As with a 2018 ruling involving a baker who refused to make a cake for a same-sex wedding, the U.S. Supreme Court’s latest foray into a free exercise of religion claim is so narrowly written as to offer little future instruction, according to the general counsel for Baptist Joint Committee for Religious Liberty.
Holly Hollman wrote an article about the latest case, Fulton v. City of Philadelphia, for SCOTUS Blog, a website that chronicles the ins and outs of the Supreme Court. The case asked whether the City of Philadelphia was justified in excluding Catholic Social Services from continuing as a provider of foster care services despite refusing to sign the city’s required policy prohibiting LGBTQ discrimination.

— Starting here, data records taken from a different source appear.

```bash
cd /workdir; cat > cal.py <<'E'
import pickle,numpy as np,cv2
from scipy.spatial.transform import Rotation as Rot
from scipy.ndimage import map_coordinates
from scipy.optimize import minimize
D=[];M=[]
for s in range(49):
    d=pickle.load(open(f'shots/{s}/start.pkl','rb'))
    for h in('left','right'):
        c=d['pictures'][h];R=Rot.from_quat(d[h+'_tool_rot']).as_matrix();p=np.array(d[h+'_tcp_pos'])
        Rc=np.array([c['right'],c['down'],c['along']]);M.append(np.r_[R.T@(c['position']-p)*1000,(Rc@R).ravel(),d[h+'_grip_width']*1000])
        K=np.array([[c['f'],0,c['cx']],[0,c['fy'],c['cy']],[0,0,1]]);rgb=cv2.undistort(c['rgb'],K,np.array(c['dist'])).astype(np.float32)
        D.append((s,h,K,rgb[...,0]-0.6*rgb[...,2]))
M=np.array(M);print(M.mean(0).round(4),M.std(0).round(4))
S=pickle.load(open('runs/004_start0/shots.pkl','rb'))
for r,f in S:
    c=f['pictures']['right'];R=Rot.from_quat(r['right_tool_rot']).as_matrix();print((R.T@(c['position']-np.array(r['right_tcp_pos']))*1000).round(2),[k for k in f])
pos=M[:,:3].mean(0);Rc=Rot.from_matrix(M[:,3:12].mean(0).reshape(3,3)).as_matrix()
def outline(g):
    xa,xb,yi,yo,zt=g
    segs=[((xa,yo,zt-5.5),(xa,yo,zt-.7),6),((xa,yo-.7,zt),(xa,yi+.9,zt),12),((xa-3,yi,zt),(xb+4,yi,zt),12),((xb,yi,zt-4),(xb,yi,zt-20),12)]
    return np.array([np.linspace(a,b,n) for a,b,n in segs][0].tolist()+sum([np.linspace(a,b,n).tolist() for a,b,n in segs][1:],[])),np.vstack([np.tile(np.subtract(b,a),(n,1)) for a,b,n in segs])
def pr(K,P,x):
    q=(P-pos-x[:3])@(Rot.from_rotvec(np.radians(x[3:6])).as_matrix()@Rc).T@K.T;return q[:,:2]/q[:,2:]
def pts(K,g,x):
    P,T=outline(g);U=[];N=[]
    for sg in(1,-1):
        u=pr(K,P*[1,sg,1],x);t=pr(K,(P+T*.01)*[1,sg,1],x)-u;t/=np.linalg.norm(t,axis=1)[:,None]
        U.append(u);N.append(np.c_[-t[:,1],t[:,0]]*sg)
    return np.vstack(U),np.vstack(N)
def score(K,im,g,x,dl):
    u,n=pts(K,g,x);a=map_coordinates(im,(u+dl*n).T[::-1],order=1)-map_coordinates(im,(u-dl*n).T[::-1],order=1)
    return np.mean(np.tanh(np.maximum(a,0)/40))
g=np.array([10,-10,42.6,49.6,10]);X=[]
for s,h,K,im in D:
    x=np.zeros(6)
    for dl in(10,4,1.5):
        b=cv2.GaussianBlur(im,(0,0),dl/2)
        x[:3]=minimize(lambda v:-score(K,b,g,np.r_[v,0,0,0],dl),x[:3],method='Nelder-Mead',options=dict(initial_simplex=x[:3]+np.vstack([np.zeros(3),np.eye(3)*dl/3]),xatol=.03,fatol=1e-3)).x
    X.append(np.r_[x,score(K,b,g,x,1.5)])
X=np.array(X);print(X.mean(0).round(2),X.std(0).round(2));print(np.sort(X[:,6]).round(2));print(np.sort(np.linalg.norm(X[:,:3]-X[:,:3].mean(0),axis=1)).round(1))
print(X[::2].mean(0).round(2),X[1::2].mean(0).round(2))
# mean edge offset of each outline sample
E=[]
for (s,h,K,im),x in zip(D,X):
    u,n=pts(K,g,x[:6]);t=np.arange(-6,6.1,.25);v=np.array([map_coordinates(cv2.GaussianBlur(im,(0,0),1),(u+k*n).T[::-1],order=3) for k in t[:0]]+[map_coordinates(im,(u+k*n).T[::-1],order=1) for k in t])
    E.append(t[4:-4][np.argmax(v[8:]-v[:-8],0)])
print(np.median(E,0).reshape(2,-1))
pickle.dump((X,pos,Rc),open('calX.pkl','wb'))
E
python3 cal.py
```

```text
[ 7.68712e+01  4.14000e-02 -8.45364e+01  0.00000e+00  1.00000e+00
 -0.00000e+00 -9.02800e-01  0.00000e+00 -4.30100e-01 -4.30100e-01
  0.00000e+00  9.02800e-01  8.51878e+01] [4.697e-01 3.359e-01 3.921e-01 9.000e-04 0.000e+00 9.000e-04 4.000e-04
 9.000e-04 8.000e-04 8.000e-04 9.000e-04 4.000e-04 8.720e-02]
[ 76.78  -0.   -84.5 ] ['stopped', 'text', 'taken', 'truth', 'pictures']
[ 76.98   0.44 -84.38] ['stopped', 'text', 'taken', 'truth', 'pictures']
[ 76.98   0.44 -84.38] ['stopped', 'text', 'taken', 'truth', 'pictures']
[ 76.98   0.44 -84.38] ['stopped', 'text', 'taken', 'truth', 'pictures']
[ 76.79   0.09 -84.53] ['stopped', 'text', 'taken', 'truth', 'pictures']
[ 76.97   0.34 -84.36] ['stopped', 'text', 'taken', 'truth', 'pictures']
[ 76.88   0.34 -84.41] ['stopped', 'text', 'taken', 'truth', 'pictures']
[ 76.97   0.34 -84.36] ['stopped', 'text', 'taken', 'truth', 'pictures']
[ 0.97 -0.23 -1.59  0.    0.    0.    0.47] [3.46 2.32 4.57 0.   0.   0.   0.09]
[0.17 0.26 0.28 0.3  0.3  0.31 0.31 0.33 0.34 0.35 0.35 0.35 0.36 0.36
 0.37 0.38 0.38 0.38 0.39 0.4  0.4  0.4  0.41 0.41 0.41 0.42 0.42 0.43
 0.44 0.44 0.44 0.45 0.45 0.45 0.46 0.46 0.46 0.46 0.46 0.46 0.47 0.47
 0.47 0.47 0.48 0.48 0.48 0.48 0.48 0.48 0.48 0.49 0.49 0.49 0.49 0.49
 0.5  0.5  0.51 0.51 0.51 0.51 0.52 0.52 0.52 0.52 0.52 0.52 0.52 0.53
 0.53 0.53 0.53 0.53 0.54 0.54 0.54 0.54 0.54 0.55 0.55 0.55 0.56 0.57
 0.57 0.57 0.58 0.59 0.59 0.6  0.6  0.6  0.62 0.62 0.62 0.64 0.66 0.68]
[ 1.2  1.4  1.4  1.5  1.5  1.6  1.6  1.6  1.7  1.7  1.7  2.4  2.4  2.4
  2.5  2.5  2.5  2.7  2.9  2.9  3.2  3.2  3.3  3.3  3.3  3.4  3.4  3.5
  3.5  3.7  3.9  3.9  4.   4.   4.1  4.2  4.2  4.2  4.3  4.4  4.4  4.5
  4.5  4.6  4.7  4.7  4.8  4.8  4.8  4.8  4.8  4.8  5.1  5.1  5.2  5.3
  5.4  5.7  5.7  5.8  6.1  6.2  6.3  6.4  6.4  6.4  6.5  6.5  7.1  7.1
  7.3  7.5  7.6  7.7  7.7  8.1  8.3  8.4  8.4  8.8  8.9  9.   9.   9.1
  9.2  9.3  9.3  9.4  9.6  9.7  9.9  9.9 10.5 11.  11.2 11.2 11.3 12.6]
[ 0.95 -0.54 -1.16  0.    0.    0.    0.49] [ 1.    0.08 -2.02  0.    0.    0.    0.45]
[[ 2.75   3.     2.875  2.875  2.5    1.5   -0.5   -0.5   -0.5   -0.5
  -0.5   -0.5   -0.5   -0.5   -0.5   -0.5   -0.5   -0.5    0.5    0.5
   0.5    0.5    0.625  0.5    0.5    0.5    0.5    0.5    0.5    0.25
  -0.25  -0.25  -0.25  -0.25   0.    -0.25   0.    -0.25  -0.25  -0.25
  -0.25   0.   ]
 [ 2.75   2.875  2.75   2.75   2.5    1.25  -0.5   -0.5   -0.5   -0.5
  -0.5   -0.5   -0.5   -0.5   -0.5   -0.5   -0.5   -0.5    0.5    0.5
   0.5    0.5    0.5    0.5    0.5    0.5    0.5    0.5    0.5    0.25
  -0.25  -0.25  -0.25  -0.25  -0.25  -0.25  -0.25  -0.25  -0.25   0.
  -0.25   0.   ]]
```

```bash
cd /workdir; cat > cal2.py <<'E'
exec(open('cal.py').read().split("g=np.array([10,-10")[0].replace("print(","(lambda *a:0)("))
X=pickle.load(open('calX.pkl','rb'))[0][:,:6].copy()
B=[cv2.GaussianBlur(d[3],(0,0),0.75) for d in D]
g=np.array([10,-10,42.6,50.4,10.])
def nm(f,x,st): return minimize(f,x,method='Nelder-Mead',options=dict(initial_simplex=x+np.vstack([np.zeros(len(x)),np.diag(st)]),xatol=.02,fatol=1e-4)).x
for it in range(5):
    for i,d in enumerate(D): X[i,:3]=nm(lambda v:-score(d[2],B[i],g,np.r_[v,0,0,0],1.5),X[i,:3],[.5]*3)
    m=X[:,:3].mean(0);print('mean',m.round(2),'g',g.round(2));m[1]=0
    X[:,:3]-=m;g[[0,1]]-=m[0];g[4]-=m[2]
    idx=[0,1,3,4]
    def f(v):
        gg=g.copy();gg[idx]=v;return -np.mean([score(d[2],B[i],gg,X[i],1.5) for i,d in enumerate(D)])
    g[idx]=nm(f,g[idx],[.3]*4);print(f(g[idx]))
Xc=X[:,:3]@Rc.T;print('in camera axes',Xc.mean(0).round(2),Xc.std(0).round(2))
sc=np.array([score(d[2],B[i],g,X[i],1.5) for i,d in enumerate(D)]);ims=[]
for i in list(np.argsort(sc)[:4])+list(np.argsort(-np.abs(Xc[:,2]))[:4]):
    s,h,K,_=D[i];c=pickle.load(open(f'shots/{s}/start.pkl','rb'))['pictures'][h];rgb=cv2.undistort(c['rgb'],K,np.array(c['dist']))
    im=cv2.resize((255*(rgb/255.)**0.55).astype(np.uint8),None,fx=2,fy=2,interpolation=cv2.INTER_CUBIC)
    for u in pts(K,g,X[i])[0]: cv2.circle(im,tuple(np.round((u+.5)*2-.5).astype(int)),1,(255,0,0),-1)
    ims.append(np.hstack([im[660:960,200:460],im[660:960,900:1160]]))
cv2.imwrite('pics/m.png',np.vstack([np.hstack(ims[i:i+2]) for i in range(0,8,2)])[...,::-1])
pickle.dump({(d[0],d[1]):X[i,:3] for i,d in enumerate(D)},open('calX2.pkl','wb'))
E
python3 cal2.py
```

The high court ruled in favor of Catholic Social Services, but not in a way that offers a shield for most other faith-based organizations to be allowed similarly to discriminate.

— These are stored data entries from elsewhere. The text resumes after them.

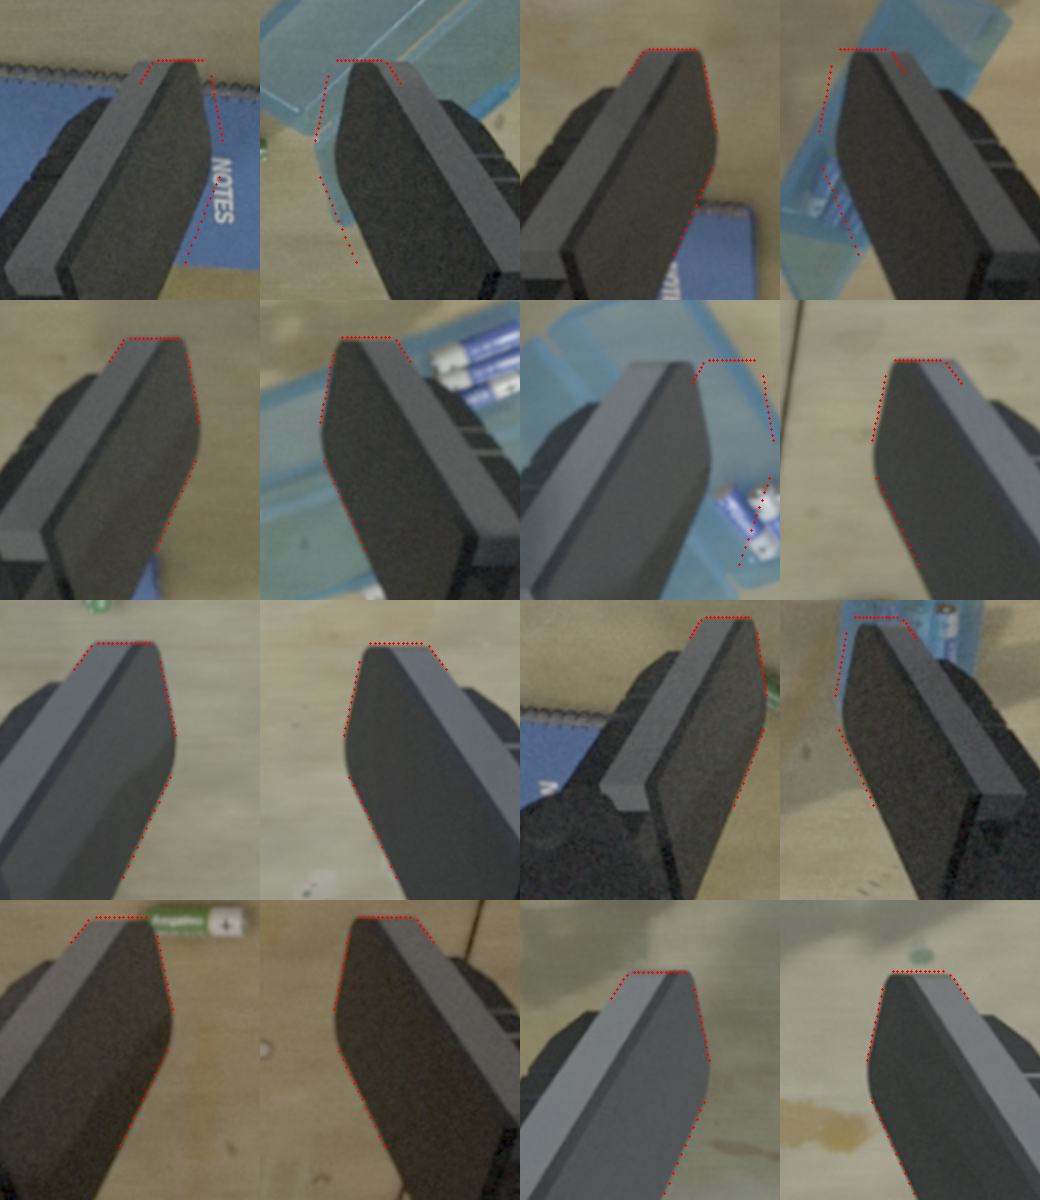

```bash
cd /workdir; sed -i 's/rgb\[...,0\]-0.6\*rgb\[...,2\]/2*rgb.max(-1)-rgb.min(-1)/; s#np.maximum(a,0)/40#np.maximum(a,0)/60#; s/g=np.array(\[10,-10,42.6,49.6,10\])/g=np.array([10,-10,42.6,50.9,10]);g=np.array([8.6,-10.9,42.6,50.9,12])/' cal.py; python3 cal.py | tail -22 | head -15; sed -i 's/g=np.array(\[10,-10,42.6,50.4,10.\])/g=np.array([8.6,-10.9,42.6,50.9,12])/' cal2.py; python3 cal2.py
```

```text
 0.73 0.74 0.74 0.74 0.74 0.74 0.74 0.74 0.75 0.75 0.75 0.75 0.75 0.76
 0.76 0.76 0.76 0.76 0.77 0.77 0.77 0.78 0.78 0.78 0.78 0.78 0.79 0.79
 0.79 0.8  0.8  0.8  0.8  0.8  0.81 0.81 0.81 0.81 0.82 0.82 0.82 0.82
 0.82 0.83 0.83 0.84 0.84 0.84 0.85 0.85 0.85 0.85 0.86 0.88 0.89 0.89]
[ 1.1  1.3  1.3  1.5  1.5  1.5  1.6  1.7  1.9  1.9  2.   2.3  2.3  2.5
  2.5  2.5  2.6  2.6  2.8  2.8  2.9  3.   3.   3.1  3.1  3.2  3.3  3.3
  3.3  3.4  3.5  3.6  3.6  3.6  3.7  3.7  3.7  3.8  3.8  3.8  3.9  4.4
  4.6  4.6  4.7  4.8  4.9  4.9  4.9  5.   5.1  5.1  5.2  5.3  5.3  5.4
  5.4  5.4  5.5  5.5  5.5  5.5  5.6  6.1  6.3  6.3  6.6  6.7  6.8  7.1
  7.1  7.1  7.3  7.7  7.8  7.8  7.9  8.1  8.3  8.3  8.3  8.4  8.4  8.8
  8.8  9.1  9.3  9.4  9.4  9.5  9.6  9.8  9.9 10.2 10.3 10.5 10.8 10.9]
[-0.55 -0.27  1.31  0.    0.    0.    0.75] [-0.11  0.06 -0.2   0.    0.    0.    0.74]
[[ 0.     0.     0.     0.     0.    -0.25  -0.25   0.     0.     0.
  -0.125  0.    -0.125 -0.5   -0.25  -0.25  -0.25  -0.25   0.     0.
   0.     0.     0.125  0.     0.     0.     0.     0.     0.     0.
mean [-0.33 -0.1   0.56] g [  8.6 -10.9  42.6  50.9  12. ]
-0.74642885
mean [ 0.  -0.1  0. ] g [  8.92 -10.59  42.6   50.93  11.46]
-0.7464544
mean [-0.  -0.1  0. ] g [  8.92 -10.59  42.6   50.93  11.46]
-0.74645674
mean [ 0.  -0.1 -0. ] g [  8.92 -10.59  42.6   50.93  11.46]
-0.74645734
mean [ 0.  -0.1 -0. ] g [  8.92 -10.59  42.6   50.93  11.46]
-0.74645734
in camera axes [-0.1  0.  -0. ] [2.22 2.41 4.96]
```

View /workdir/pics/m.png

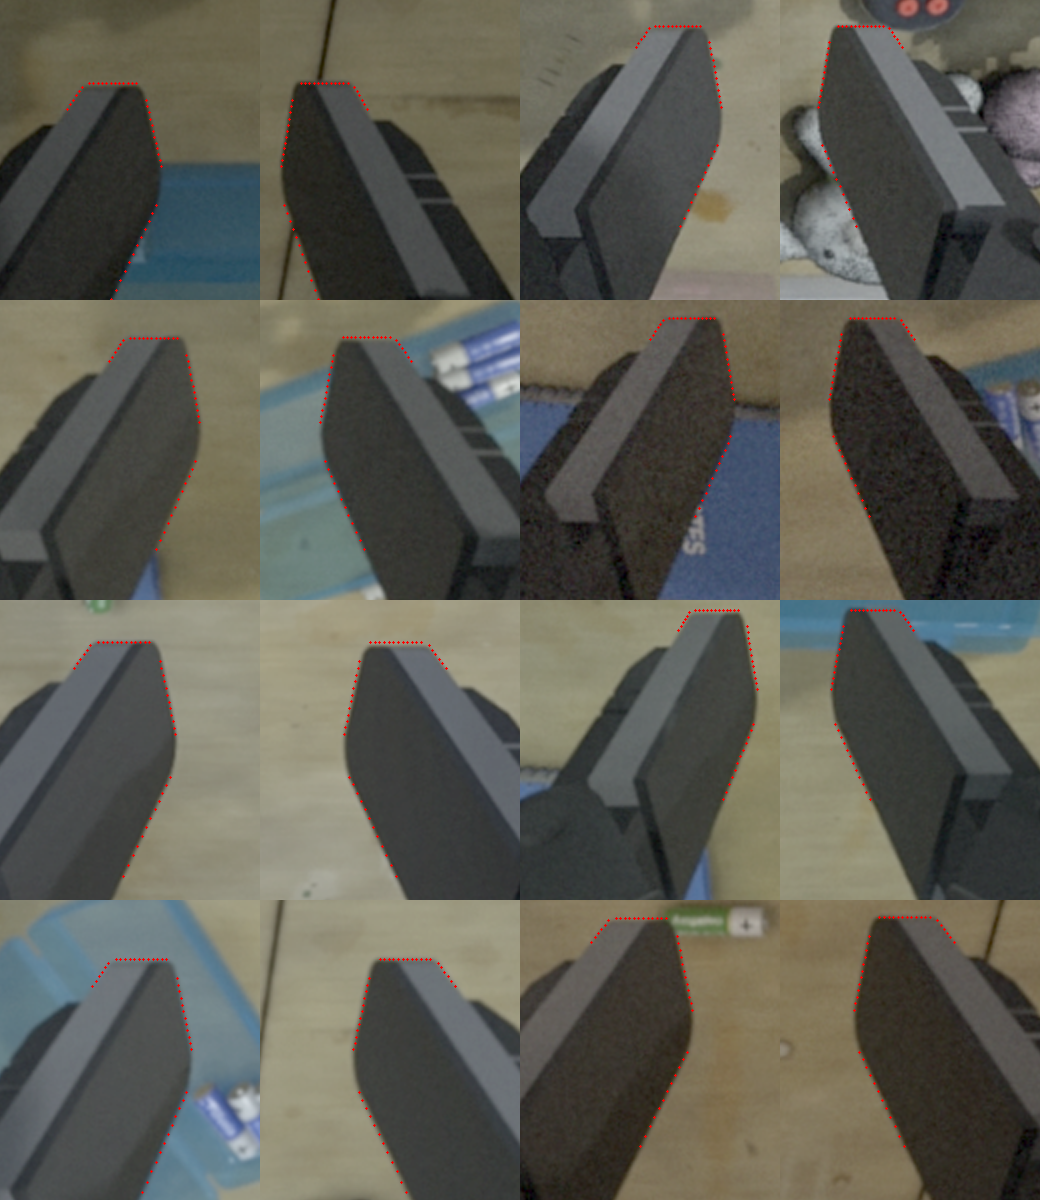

In Fulton, the court came to a surprisingly unanimous decision, although the justices arrived at their shared conclusion in different ways. That unanimous decision was made possible by avoiding some of the most contentious aspects of the case, Hollman wrote.
“How did the court get there? Not in the way that (Catholic Social Services) and many of its allies hoped, nor in a way that Philadelphia and many of its allies feared,” she explained.
The key to this ruling is that the city had created the possibility of granting exemptions to its non-discrimination policy. Even though the city never had granted such an exemption, the possibility of an exemption meant the city’s policy was not “generally applicable,” and thus not subject to a rule laid down in a previous case, Employment Division v. Smith.
Catholic Social Services and its allies had hoped the court would use this occasion to revisit the Smith ruling, which they believe does not provide sufficient religious liberty protection. Justices Clarence Thomas, Samuel Alito and Neil Gorsuch wrote a separate opinion in the Fulton case explaining why they believe the court should have revisited Smith.
“Briefs criticizing Smith were filed on both sides of Fulton,” Hollman noted. “But as Justice Amy Coney Barrett emphasized in her concurrence, revisiting Smith was unnecessary for the court’s decision and would raise difficult questions about what would replace it. The Fulton decision seems strategically crafted to avoid revisiting Smith, at least for now.”
“The Fulton decision seems strategically crafted to avoid revisiting Smith, at least for now.”
BJC had joined other petitioners in filing a friend-of-the-court brief arguing on the side of the city.
“The failure to seriously engage the city’s arguments allowed the court to avoid key questions that make these cases difficult,” Hollman wrote. “Can any sincerely held religious belief by itself establish a government burden on religion? Is there some legally significant distinction between religious objections to same-sex marriage and other religious objections, such as to interfaith marriage? Would the requirement of a religious exemption to a nondiscrimination rule depend on the availability of other providers? The Fulton court offered no guidance.”
While she found areas of concern in the court’s ruling, she expressed joy that the ruling “does not require courts to create religious exemptions in government contracts or nondiscrimination policies. That is a good result for religious liberty because nondiscrimination provisions often facilitate cooperation between religious entities and the government, while protecting against religious discrimination, as Baptist Joint Committee for Religious Liberty and others argued in a friend-of-the-court brief.”
Hollman points out that Fulton “marks the second time the court has upheld on narrow grounds a free exercise claim in a clash between a religious objection to same-sex marriage and a government rule prohibiting discrimination against LGBTQ people. The 2018 Masterpiece Cakeshop decision in favor of a baker who refused on religious grounds to make a custom wedding cake for a same-sex couple was based on an administrative record that the court said showed hostility toward religion. The court did not address whether and under what circumstances the Constitution requires an exemption to Colorado’s nondiscrimination law more broadly.”
“Fulton and Masterpiece have done little to help lower courts, and the same conflicts will keep coming.”
On the positive side, the Supreme Court’s decisions in both cases — Fulton and Masterpiece Cakeshop — demonstrate judicial restraint, she said. “They avoid an all-or-nothing outcome — either for those who seek the broadest religious-exemption rights or those who argue against any religious exemptions. In that respect, the rulings are consistent with a religious liberty tradition that recognizes and balances multiple interests.”
On the negative side, though, “Fulton and Masterpiece have done little to help lower courts, and the same conflicts will keep coming.”